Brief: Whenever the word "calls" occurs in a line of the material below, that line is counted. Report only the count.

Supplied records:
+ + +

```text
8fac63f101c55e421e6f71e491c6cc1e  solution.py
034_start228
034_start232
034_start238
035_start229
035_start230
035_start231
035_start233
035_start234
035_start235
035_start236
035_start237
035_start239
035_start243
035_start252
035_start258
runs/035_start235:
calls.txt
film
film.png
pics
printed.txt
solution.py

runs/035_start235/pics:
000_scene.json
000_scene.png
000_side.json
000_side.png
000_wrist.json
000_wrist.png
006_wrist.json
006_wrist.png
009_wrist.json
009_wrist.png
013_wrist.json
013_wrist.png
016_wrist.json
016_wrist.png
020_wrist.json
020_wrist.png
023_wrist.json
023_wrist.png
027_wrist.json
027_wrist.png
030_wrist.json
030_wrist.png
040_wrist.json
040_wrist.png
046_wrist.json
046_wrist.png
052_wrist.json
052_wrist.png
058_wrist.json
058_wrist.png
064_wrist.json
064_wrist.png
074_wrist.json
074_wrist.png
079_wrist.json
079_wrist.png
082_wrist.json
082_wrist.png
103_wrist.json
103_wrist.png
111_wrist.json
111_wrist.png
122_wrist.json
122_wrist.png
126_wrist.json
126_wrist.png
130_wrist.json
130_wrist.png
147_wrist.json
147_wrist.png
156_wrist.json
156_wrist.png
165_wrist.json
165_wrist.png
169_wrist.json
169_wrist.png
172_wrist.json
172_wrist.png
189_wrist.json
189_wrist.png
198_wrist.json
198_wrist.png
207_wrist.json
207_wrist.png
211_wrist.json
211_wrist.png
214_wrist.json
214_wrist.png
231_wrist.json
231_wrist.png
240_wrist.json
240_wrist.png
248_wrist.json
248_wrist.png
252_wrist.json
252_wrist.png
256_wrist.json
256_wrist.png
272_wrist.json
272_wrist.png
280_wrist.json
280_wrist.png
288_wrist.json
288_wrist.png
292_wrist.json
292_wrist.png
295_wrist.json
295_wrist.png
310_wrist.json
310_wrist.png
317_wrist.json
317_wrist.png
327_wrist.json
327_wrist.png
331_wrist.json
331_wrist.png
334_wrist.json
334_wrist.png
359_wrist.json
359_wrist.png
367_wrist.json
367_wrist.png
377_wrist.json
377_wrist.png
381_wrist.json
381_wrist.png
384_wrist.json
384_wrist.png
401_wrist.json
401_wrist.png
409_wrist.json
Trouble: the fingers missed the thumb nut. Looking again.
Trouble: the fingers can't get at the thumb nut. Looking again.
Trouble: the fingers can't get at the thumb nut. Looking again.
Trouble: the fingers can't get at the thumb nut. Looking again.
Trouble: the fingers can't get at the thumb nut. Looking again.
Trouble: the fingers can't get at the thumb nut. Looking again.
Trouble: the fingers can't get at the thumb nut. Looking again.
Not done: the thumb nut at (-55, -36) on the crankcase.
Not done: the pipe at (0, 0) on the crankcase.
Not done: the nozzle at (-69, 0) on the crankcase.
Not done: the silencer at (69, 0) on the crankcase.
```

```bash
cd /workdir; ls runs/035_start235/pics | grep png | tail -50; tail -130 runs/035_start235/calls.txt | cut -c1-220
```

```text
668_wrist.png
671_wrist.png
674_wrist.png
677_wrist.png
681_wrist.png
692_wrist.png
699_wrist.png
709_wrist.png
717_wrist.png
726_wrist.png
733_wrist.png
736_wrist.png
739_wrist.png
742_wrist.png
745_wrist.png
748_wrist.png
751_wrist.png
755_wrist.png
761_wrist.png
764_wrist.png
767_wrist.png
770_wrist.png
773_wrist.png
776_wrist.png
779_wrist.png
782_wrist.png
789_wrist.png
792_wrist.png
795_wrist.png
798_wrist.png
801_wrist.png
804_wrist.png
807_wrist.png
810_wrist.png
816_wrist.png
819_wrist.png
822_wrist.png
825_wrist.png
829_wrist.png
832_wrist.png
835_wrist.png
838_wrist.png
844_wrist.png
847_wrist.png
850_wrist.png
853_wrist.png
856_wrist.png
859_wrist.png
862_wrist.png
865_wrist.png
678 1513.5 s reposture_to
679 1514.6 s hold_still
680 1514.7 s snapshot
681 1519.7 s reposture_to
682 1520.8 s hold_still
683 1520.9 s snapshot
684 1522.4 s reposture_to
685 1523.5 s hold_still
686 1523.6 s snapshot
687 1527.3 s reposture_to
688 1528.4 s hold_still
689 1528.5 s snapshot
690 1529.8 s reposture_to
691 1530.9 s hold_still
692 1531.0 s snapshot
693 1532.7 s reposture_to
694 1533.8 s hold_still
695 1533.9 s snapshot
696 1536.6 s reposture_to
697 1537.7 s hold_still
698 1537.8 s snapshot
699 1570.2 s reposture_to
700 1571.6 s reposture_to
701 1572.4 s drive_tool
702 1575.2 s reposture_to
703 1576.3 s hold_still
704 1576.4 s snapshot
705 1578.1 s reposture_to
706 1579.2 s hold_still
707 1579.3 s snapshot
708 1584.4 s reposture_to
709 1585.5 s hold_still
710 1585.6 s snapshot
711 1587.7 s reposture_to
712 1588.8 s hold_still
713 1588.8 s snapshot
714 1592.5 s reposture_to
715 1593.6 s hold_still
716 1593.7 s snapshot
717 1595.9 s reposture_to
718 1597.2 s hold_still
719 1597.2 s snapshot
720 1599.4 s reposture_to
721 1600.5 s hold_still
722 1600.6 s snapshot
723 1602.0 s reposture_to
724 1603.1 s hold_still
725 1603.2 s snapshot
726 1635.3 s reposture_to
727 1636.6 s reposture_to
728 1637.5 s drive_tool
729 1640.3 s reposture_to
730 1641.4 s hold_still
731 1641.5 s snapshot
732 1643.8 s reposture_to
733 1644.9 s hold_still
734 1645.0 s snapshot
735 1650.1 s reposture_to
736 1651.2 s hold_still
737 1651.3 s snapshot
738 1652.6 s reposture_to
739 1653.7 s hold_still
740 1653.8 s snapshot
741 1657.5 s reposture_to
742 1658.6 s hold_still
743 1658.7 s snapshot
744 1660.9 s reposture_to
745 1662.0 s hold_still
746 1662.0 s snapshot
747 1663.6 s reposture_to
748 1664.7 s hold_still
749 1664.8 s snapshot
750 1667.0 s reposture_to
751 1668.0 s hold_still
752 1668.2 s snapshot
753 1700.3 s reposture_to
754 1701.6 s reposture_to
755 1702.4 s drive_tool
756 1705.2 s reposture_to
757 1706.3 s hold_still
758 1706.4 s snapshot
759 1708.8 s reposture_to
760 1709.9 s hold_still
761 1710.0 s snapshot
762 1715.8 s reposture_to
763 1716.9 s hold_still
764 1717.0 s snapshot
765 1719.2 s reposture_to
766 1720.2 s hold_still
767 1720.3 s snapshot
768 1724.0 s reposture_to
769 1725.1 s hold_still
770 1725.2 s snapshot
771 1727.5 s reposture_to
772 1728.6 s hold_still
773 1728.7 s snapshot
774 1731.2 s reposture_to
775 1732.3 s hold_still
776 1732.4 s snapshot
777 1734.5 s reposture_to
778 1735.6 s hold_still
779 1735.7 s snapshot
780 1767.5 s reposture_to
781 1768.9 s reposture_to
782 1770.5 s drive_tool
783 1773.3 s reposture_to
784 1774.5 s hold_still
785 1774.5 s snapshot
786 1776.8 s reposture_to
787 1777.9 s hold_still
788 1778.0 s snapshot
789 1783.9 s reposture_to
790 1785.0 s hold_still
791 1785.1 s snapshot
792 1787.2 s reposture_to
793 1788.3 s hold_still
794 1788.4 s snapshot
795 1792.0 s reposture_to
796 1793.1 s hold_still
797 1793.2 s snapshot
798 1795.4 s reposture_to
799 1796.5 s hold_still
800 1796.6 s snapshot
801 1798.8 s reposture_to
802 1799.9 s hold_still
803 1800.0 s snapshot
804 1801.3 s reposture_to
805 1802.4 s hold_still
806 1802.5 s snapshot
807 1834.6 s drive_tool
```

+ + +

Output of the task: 2